The Remuneration Report sets out in detail the Company’s policy for determining remuneration for Directors and other key management personnel. It includes information on the elements of remuneration that are performance based, the performance conditions that apply and the methodology used to assess satisfaction of those performance conditions.
The vote on item 5 is advisory only, and does not bind the Directors or the Company. However, shareholders will be given a reasonable opportunity to comment on and ask questions about the Remuneration Report.

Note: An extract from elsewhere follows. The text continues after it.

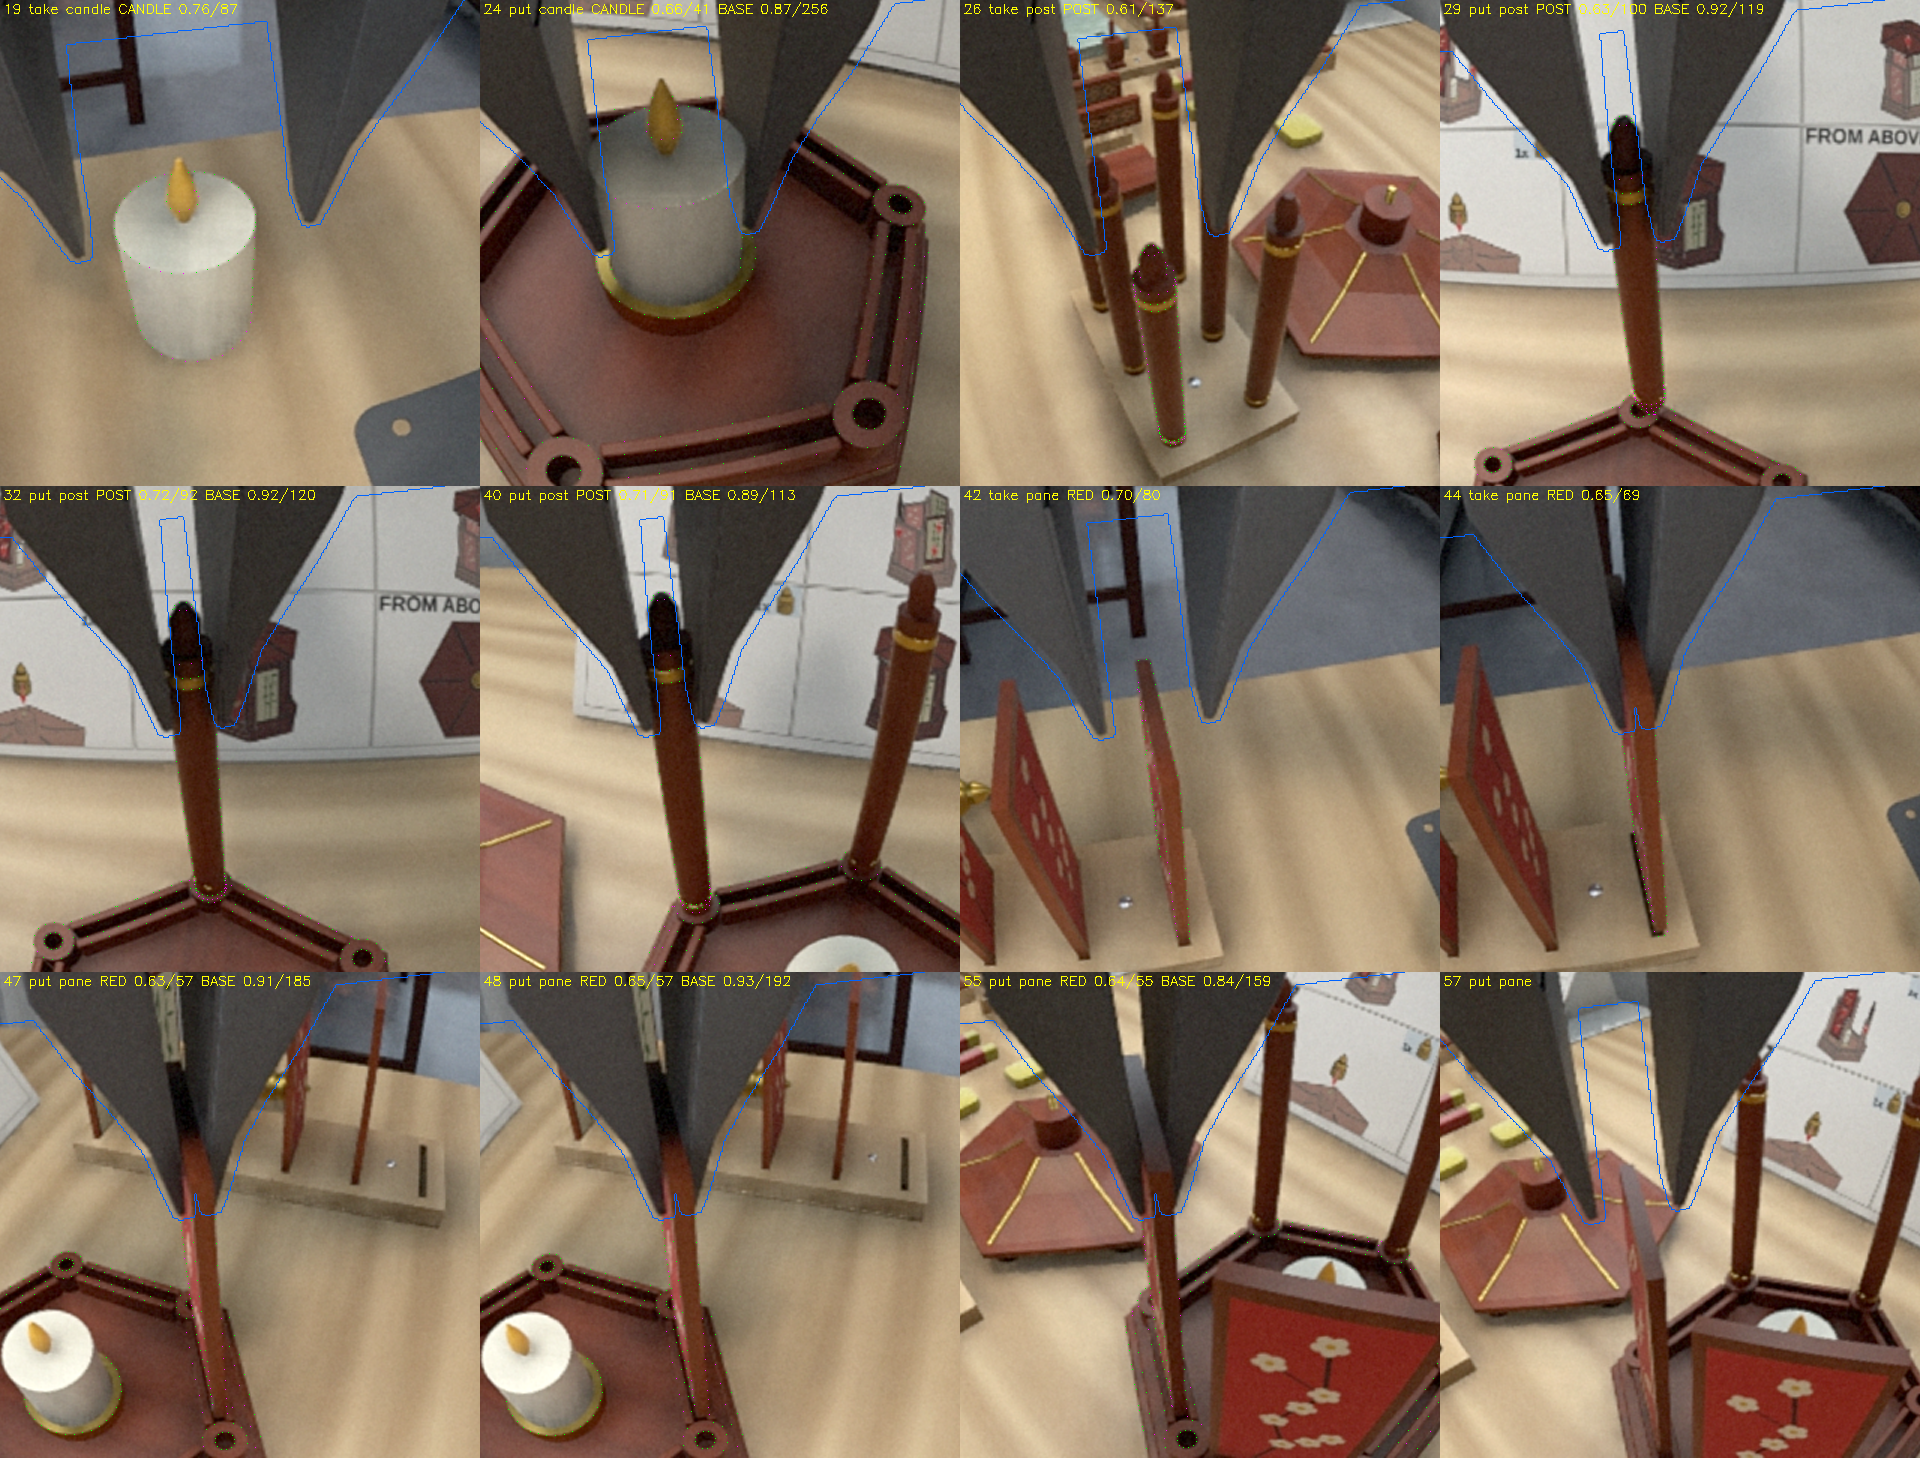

Noting that each Director has a personal interest in their own remuneration from the Company, as described in the Remuneration Report, the Directors unanimously recommend that shareholders vote in favour of resolution 5.
ANNEXURE A
NOTICE OF NOMINATION OF AUDITOR TO ORORA LIMITED ABN: 55 004 275 165
27 August 2014
Ann Stubbings Group General Counsel and Company Secretary, Orora Limited 109 Burwood Road Hawthorn VIC 3122
Dear Ms Stubbings
Notice of nomination of auditor
I am a member of Orora Limited ACN 004 275 165 ( Company ).
I hereby nominate PricewaterhouseCoopers for appointment as auditor of the Company. This letter serves as a Notice of Nomination in accordance with section 328B(1) of the Corporations Act 2001 (Cth) ( Corporations Act ).
In accordance with section 328B(3) of the Corporations Act, please send a copy of this notice to PricewaterhouseCoopers and any person entitled to receive notice of general meetings of the Company.